The concept of e-cigarettes being a “gateway” into smoking has been rightly criticised as being an imprecise and vague, often being little more than crude “after therefore because of” reasoning.
But glib dismissals of the rapid rise of teenage use in “kids just try stuff” throw-away lines ignores the many appeals of vaping to teenagers and the fact that youth smoking is the lowest on record. Increasingly, most kids don’t “just try” smoking.

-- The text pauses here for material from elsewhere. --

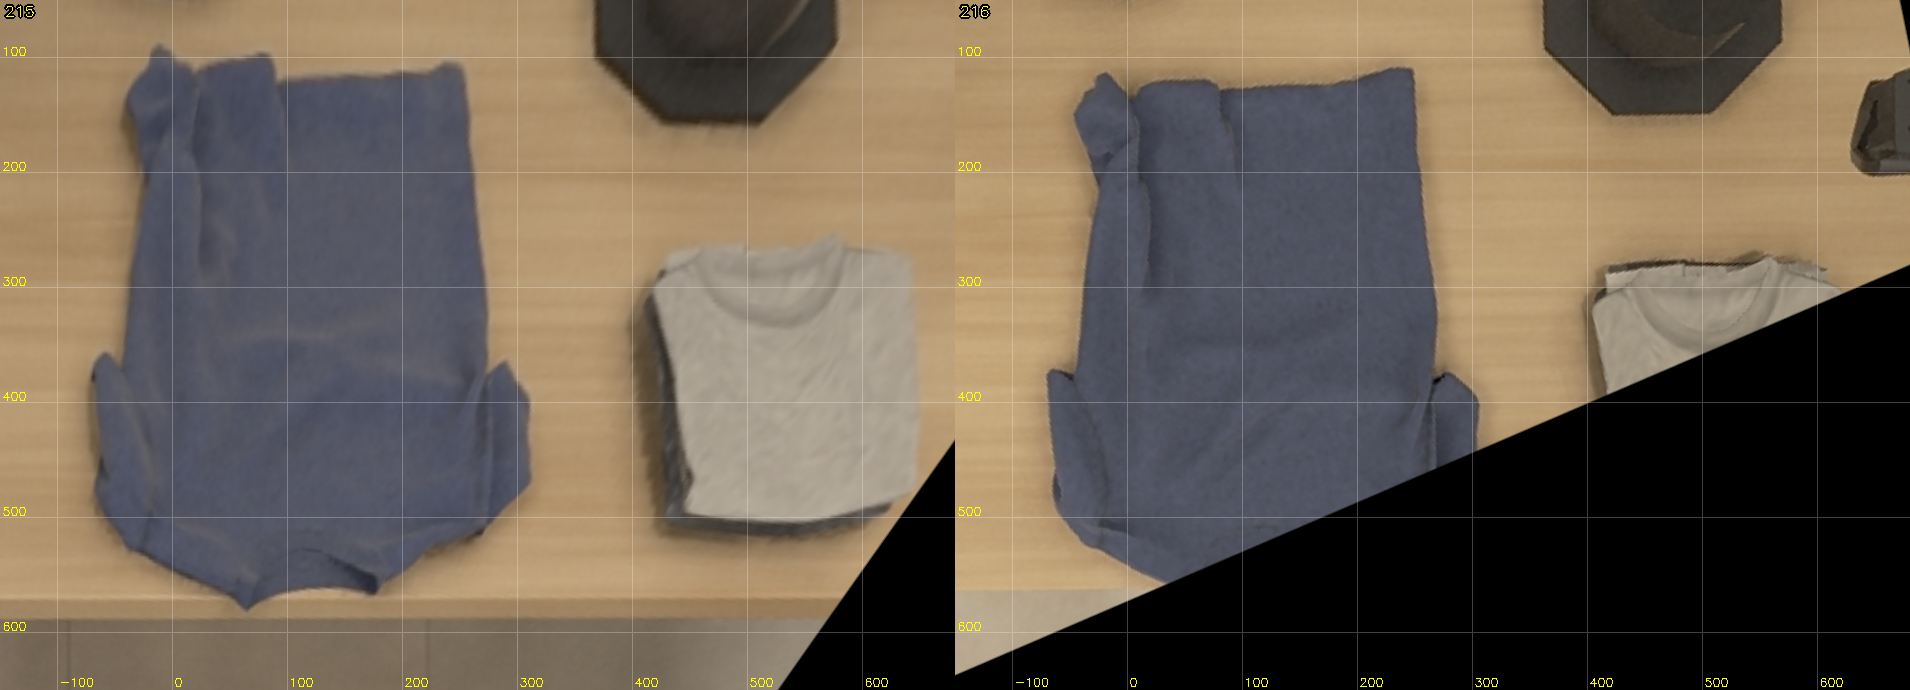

A very useful model of how e-cigarettes may work as a catalyst for smoking has recently been published. The authors provide a causal hypotheses for the initiation of e-cigarette use and for the potential transition to tobacco smoking that highlights the combined factors of:
- perceived negligible risk
- attractive taste options
- lower price
- inconspicuous use
- higher level of peer acceptance.
This model could stimulate important research into understanding e-cigarette uptake and any apparent transition to smoking.
We are well on track to see the end of the tobacco epidemic in this country. E-cigarettes may have a role in that. Time will tell. But there are major concerns about the core claims being made for e-cigarettes.
Australia should consider any policy changes in harm reduction very carefully. We should all be open to quality evidence that might suggest that this time we have something different. But equally, we do not want to repeat mistakes of the past.